Simultaneously, the lure of safe sameness calls to me, beckoning me back from the edge, yet I find that my toes curl tightly to this edge. I am stretched, torn, yet, I am not returning to the safe sameness! I will process the fear, redirect it. I am not beating my head on the same wall, or at least it looks different, feels different...is different?
What is not different are the demons. They are not new. Every time I step into/toward change, they approach me­—steal my thoughts, riveting them on old fears. I require, demand, to push through, not to give in, NOT TO BE SAFE.
I have chosen not to dream, but now they break over me in a rushing onslaught. Not the dream of sleep have I fled, but the dream of future-casting. And now I taste the dream rolling across the back of my tongue and it scares the hell out of me!

Friedrich Nietzsche: Composition of Thus Spake Zarathustra
[appendix D: in the empty space of the Text]

[appendix E: in the empty space of Analysis]

In the silence of nonsilence
[appendix F: in the empty space of an Experiment Gone Wrong]
Rereading student responses from our class silence experiment, an apparent abysmal failure, I actually find some common denominators:
  1. sensual response to environment
  2. arousal in the form of anger at the mechanical and human noise intrusions 
  3. order of thought processes; contemplation of time, environment, mental
  4. (assuming screening occurred) fragmentation of thought process spurred by various nonsexual sensual arousal (nonscreening)
Those that chose not to participate did so out of fear of assumed expectations.

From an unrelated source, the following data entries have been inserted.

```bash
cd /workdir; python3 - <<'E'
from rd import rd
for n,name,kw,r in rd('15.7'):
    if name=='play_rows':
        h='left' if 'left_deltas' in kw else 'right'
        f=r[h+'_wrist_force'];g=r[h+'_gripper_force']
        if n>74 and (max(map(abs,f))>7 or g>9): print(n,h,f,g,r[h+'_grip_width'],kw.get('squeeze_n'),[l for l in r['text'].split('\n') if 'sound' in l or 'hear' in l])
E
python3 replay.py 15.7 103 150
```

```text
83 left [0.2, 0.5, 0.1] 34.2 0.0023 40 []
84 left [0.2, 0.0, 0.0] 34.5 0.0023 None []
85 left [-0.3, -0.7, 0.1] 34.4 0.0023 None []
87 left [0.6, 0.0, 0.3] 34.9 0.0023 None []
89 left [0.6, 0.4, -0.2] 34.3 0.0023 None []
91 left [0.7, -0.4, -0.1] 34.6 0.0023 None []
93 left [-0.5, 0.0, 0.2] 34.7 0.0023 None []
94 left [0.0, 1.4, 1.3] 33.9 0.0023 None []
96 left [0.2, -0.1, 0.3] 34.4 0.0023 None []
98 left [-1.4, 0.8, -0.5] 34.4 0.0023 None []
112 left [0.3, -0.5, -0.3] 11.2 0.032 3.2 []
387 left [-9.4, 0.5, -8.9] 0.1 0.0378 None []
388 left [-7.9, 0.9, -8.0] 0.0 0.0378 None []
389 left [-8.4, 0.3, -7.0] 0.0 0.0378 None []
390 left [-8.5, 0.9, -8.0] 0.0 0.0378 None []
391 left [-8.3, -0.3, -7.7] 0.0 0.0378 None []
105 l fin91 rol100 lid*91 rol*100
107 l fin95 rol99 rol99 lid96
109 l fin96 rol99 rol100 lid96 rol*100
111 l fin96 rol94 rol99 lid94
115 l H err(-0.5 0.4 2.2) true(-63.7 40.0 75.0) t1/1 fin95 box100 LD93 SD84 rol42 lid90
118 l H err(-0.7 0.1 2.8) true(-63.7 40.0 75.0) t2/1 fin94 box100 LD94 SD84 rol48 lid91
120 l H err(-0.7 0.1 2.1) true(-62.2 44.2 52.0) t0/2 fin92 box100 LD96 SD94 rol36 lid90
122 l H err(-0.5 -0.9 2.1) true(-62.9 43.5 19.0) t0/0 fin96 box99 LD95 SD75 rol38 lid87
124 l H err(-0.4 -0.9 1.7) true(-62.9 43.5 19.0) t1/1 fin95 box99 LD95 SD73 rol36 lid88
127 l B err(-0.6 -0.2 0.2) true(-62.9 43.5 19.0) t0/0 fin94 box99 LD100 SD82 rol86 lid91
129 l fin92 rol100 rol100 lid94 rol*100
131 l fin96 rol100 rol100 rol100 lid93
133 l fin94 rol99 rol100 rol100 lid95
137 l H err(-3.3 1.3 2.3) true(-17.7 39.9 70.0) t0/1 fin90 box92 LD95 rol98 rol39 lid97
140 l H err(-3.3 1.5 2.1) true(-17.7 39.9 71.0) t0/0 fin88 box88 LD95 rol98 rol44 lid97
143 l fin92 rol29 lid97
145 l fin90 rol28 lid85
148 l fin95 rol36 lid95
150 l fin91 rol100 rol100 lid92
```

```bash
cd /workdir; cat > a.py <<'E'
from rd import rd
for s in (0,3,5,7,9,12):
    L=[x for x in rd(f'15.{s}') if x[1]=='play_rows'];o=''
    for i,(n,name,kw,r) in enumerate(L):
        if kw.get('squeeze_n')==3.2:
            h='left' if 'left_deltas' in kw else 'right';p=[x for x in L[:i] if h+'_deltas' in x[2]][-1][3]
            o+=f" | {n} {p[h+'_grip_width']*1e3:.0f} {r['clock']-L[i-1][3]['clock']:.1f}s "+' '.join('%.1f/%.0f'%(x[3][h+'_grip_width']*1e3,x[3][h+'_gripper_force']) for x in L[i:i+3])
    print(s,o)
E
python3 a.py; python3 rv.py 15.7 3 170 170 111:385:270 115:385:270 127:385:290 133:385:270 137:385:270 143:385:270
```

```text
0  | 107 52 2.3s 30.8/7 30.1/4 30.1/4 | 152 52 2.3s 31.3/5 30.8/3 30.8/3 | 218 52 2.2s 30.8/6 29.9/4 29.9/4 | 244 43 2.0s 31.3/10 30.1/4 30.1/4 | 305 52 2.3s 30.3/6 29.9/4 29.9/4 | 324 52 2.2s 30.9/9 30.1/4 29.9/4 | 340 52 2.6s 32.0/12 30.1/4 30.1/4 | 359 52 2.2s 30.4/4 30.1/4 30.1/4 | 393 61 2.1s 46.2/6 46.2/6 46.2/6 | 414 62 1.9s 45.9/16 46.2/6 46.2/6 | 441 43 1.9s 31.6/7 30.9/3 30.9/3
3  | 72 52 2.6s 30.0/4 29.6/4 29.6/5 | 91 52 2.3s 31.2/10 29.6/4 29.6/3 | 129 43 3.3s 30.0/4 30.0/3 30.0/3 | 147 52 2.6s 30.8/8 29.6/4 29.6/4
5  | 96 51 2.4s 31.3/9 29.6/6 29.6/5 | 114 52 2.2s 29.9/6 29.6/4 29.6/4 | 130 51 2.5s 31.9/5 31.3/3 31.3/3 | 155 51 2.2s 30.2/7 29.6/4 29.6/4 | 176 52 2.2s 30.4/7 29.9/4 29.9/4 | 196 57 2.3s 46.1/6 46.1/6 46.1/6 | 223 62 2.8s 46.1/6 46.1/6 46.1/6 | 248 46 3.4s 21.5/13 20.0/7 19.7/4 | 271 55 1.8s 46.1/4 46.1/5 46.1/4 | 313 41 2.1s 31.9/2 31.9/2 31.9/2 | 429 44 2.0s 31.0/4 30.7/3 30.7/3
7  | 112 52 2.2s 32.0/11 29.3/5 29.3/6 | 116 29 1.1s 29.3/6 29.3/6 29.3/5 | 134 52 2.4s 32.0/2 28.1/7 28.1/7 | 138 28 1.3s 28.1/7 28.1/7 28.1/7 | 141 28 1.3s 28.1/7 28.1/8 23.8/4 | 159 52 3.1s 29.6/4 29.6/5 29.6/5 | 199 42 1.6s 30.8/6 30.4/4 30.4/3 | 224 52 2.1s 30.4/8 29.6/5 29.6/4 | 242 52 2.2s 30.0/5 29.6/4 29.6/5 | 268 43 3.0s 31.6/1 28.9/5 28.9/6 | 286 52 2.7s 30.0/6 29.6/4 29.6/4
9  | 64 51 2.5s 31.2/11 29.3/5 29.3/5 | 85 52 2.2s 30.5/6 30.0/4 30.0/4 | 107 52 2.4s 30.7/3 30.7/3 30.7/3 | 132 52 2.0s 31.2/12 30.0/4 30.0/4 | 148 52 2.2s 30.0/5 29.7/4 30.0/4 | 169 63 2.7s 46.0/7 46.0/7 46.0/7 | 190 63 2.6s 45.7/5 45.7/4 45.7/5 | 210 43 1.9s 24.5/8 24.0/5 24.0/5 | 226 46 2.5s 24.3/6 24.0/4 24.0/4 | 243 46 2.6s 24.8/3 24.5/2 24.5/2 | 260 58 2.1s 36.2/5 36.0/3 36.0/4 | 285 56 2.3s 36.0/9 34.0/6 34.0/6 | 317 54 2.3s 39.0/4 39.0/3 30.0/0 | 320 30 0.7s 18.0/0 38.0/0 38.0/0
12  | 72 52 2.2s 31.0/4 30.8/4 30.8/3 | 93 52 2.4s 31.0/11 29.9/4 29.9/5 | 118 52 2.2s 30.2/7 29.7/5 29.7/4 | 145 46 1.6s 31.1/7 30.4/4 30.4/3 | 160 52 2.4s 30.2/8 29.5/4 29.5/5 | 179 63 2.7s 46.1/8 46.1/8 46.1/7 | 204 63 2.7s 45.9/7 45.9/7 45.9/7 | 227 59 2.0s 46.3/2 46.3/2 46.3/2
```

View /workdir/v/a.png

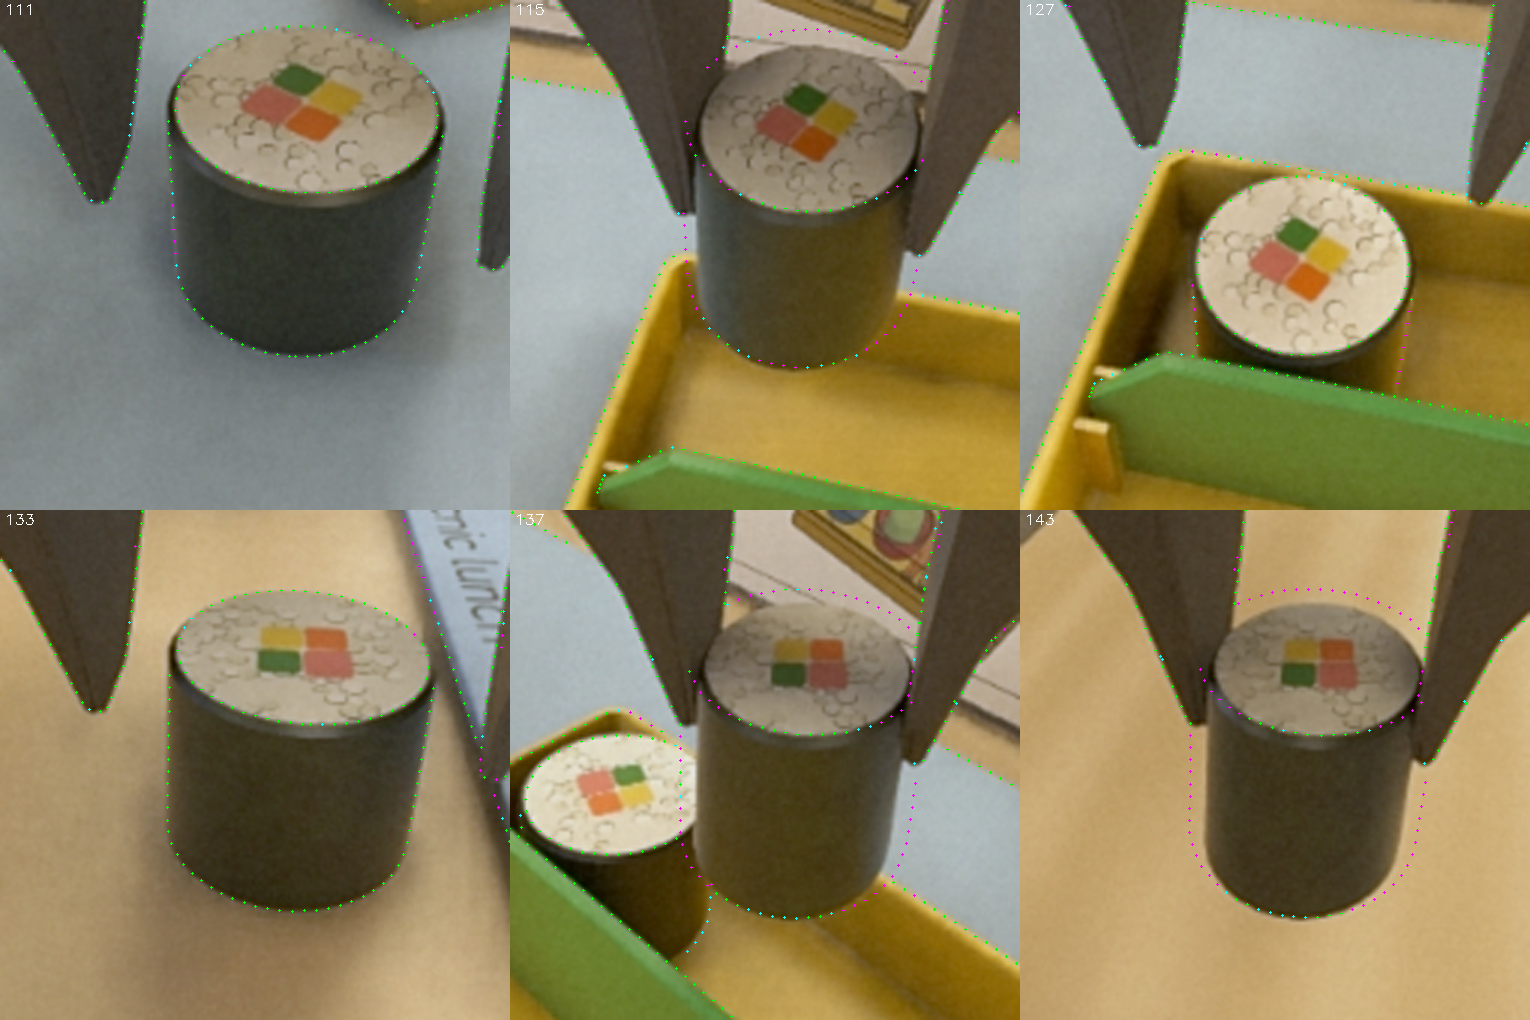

They made note of feeling both manipulated and fear of being unable to meet the creativity criteria (which was never stated). Research (Long & Averill) indicates immature or fear-driven personalities will actually wither in silence, because the mind focuses on “other” and on the self’s inabilities to meet assumed external demands. This matched up with behaviors I observed in class of the nonparticipatants.
Additionally, the incredibly noisy area I chose for the experiment only reinforced my understanding of the research in regards to breadth of attention, arousal, and the ability to concentrate.

1 comment:

kathkell said...

admittedly this was written in another era of my life--based on present tense of interrelationships (though it is a kind of foreshadowing) and my need to label certain functions of human data processing as right or good inferring others are less than desirable.

reading it 7 years in retrospect perhaps I will rewrite. definitely see unnecessary repetition as well as statements that need stronger support.

not once in grad school did I submit a paper to an art historian or otherwise using the mla format--manifesto for the futurist...dsm diagnostic manual for handful of surrealist...the game of chess for Duchamp...food eating metaphor for Greenberg...humor for feminism...Not once was I penalized for it; in fact I was repeatedly rewarded and more importantly each paper peaked their curiosity so there were all kinds of positive expletives and questions han written through the papers etc. mla is for those who need a format because frankly they are going to write a boring college art history regurgitory paper anyway. how is that for judgmental on my part. perhaps it is that I am about to sit down and read about 65 research papers adhering to the mla format.